解らないところはゆっくりと教えてくれて。
きょーじゅとは違う優しさは、私を癒す。
でも話を聞きながら思い浮かぶのはきょーじゅのこと。
きょーじゅもこれくらい優しかったらいいのに、とか
もっと話をしてくれたらいいのに、とか。
「、は、ど、どうして、こちら、に・・?」
そういえばこの世界に来たことを知っているのはきょーじゅとこうちょとふくこうちょだけだったっけ?

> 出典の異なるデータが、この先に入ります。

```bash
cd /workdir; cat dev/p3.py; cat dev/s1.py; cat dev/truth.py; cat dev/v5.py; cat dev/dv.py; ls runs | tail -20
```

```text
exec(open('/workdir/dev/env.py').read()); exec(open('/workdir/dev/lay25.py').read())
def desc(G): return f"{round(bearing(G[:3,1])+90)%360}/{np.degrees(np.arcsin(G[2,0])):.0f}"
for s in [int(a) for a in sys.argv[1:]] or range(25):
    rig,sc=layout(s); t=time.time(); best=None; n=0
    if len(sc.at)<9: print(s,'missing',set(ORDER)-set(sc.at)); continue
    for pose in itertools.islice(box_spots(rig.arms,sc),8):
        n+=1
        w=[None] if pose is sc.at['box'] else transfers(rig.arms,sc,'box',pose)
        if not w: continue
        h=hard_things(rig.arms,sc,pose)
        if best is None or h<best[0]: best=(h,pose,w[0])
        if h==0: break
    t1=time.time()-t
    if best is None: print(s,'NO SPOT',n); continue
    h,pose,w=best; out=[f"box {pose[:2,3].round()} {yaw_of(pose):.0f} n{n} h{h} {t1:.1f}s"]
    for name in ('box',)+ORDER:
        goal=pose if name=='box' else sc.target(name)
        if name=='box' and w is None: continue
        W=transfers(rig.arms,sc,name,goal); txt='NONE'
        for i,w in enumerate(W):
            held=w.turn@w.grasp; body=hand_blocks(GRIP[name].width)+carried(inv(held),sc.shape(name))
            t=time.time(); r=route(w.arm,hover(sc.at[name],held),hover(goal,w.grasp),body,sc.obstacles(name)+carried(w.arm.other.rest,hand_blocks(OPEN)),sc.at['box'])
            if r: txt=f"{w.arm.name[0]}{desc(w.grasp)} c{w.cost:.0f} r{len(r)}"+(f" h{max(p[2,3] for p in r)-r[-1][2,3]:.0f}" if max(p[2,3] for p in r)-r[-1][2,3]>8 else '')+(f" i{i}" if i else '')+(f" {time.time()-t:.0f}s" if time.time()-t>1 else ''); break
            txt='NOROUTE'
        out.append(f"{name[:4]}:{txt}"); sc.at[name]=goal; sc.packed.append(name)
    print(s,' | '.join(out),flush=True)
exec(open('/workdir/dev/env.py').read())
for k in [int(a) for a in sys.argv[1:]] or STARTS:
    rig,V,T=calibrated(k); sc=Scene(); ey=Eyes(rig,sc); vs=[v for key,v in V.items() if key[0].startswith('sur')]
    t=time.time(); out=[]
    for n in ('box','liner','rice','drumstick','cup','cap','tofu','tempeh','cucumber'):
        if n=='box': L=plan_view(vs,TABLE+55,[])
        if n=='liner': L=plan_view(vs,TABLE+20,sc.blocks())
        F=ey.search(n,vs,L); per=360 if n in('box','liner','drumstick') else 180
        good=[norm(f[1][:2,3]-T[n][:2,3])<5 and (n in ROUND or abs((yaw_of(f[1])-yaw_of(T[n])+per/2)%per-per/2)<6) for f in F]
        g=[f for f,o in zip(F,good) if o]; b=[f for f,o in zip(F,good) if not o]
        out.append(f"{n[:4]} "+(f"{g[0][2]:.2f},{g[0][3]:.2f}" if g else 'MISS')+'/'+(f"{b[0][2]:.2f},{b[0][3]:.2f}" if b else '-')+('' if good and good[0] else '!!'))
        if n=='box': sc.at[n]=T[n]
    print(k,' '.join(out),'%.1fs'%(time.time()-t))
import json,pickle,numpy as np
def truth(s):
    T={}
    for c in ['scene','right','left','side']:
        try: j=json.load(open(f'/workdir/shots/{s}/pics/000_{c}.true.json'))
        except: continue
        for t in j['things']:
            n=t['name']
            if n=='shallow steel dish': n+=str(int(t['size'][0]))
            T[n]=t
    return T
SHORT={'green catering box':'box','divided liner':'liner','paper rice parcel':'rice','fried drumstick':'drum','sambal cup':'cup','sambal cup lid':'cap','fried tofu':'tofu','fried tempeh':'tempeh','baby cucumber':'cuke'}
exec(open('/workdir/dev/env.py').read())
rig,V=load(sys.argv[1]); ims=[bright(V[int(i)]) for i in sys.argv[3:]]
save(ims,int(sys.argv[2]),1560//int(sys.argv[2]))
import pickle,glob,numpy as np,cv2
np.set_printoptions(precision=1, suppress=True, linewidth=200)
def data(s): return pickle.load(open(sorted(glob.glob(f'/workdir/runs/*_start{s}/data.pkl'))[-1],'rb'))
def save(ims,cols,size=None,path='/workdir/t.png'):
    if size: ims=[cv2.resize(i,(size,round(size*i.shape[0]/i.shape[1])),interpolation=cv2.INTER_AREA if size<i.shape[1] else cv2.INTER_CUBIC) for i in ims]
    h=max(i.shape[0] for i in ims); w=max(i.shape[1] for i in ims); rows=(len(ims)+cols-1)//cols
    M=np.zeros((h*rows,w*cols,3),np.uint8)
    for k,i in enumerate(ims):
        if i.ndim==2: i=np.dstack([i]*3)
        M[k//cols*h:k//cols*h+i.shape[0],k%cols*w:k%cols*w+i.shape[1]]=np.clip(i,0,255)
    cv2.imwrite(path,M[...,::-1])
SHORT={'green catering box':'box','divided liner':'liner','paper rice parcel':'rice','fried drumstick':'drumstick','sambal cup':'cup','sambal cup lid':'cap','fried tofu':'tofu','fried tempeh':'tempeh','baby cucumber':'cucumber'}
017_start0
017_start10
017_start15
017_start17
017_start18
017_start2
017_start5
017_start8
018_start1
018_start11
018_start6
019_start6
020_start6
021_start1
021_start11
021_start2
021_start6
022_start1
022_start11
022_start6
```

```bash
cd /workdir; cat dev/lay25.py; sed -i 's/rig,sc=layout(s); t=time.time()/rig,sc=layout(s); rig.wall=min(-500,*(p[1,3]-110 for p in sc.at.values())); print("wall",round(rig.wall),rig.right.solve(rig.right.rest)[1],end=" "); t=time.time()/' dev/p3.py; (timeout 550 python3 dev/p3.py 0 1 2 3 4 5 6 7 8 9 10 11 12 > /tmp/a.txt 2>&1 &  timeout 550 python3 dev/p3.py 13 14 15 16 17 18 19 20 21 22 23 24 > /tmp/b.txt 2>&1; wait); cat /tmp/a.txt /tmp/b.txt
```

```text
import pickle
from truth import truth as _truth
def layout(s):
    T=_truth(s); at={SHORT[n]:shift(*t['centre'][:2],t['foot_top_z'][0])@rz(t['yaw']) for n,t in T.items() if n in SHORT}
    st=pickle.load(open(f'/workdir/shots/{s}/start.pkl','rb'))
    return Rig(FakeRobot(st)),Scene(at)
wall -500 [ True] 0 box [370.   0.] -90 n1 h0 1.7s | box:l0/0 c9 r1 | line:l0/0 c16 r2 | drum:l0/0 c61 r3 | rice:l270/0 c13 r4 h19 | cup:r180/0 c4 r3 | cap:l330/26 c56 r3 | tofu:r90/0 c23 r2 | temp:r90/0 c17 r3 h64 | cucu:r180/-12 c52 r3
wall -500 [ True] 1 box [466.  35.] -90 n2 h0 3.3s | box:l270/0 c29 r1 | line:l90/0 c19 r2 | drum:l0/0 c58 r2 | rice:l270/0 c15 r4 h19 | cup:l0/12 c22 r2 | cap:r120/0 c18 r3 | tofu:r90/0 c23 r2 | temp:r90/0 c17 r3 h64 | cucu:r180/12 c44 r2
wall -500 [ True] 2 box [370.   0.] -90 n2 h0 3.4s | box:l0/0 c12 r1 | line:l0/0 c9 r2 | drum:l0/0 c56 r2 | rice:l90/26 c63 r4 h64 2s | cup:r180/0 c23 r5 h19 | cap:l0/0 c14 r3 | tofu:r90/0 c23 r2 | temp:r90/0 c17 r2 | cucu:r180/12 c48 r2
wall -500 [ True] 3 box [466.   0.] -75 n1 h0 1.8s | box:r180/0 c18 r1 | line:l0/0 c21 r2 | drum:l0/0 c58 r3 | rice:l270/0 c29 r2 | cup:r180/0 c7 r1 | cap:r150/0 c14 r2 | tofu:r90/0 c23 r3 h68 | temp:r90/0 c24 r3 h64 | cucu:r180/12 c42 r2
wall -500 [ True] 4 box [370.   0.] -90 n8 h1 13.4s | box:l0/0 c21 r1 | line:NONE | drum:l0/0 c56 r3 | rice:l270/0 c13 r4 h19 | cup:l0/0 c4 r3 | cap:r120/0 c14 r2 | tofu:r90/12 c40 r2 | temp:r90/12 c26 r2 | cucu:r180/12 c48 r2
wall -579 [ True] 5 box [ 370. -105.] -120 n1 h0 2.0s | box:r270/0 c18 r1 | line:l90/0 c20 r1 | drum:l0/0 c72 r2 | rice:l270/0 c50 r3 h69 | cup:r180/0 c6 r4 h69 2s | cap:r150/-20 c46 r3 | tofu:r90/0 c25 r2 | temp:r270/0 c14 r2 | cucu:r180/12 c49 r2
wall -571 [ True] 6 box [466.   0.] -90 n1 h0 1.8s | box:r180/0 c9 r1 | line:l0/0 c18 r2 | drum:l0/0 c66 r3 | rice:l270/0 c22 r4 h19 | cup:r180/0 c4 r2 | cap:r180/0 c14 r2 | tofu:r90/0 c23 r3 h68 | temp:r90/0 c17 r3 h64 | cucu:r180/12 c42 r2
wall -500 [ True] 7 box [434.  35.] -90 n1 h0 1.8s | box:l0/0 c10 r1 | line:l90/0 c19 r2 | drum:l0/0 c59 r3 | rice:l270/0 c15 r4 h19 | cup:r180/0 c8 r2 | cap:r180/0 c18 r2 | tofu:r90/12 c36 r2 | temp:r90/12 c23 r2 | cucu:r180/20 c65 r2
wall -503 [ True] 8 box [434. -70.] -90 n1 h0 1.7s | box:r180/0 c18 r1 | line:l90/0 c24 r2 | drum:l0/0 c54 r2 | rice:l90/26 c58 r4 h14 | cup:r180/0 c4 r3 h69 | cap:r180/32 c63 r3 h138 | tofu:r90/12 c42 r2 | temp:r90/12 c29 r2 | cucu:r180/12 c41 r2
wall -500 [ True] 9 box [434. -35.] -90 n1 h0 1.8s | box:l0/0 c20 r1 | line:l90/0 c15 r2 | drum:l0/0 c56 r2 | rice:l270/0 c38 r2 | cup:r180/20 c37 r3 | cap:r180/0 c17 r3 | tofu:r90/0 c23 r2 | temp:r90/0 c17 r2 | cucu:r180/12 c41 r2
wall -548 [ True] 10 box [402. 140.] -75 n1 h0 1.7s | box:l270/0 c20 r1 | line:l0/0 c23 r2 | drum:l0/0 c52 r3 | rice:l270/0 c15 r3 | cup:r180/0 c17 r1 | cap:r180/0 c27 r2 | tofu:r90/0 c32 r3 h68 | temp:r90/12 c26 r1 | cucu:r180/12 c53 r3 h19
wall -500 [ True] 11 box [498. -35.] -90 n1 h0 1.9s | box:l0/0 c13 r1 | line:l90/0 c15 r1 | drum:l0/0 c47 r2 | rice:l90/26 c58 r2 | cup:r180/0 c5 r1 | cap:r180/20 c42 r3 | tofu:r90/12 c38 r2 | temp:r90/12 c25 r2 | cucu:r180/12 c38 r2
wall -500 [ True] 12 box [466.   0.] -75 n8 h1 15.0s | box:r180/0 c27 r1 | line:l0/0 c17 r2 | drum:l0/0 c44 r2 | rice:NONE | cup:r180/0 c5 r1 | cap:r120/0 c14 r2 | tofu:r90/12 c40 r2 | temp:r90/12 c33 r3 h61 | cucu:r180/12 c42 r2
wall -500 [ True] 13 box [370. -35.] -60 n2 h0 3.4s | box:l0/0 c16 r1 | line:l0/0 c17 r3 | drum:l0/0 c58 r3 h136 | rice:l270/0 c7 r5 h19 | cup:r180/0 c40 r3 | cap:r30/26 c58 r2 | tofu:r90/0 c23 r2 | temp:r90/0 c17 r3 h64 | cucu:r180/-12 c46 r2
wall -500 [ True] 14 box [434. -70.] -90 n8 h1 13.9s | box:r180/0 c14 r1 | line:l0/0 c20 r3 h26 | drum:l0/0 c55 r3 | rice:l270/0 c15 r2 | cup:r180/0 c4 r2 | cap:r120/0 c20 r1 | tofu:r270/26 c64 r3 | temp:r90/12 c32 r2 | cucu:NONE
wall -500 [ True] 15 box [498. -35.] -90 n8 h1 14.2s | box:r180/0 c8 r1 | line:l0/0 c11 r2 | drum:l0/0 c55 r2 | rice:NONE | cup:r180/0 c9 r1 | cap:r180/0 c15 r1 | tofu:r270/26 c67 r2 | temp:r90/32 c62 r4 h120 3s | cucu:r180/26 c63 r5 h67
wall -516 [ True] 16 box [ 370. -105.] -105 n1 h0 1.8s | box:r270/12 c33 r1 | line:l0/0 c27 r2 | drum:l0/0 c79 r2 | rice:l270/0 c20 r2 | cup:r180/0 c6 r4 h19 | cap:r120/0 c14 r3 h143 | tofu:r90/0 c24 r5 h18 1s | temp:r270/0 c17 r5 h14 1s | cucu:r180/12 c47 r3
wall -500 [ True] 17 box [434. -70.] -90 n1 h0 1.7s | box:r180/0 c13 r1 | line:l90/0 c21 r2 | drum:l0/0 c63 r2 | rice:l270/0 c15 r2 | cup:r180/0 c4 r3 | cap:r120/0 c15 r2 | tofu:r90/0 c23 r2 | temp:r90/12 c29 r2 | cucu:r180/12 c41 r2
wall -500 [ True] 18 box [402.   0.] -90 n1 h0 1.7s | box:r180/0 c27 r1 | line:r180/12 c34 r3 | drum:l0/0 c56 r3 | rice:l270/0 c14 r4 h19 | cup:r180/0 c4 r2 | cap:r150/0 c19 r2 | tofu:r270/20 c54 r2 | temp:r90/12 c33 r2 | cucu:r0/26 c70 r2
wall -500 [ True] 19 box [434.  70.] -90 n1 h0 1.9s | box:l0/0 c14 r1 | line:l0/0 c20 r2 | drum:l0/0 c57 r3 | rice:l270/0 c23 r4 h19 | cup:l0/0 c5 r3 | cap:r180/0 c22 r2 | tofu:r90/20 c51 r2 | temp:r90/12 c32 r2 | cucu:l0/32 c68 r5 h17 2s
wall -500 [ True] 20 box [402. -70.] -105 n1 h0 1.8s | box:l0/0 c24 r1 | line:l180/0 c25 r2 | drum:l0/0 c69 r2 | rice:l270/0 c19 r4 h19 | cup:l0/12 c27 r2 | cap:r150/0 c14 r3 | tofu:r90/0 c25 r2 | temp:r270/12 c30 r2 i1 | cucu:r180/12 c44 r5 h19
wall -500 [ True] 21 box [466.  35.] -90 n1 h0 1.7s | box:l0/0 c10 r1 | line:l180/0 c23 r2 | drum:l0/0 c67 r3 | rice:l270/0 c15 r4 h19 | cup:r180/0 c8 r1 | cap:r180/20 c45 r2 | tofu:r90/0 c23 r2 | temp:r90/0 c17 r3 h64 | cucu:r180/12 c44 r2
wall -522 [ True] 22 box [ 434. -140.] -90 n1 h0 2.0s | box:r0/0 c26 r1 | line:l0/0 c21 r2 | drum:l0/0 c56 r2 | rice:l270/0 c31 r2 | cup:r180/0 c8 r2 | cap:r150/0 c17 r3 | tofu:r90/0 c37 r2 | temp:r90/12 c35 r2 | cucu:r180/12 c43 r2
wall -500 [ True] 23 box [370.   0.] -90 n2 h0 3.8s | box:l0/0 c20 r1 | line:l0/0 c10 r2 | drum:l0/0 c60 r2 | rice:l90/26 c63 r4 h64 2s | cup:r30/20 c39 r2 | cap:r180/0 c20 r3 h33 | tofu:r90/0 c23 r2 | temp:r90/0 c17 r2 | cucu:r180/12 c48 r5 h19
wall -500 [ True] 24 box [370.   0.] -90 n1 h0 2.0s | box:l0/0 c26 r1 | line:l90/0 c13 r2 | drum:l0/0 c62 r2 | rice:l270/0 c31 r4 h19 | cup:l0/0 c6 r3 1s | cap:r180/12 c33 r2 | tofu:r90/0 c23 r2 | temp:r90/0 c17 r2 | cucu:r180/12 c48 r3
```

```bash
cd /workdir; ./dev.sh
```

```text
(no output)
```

そう思いながら、きょーじゅたちに言われたのも忘れて私のことを話し続けた。
そうして暖かなその時間を私はゆったりと過ごした。
時間も忘れて。
扉を開けたとたん部屋に広がる怒りに
目の前に立つ黒い物体に
その顔が浮かべる不気味なほどのにこやかな笑みに
回れ右をして全力で逃げることをコンマ2秒で決めた私はあっけなく黒い悪魔に首根っこを捕まえられていた。
「ずいぶんと楽しんでいらしたようですな?」
その声は低く耳朶を刺激する。
その怒りは深く部屋に満ちる。
その姿はとても大きくて。
振り向いたその顔は先ほどとは一転、ただ無表情だった。
それが示すものは___
「そんなにこの部屋にいるのが嫌だというのであれば、どこへでも好きなところへ行けばよかろう。」
抑揚のない淡々とした調子で述べられて。
さらには外へと放り出されて。
後ろでは扉が閉まる音。
さらには鍵の音までして。
まるで絶望に飲み込まれるように。
ただただ呆然と、言葉を出すこともできず。
ふくこうちょがたまたま訪れ、私を見つけてくれるまでその場にいることしかできなかった。
ごめんなさい ごめんなさい
声にならない声が心で響く。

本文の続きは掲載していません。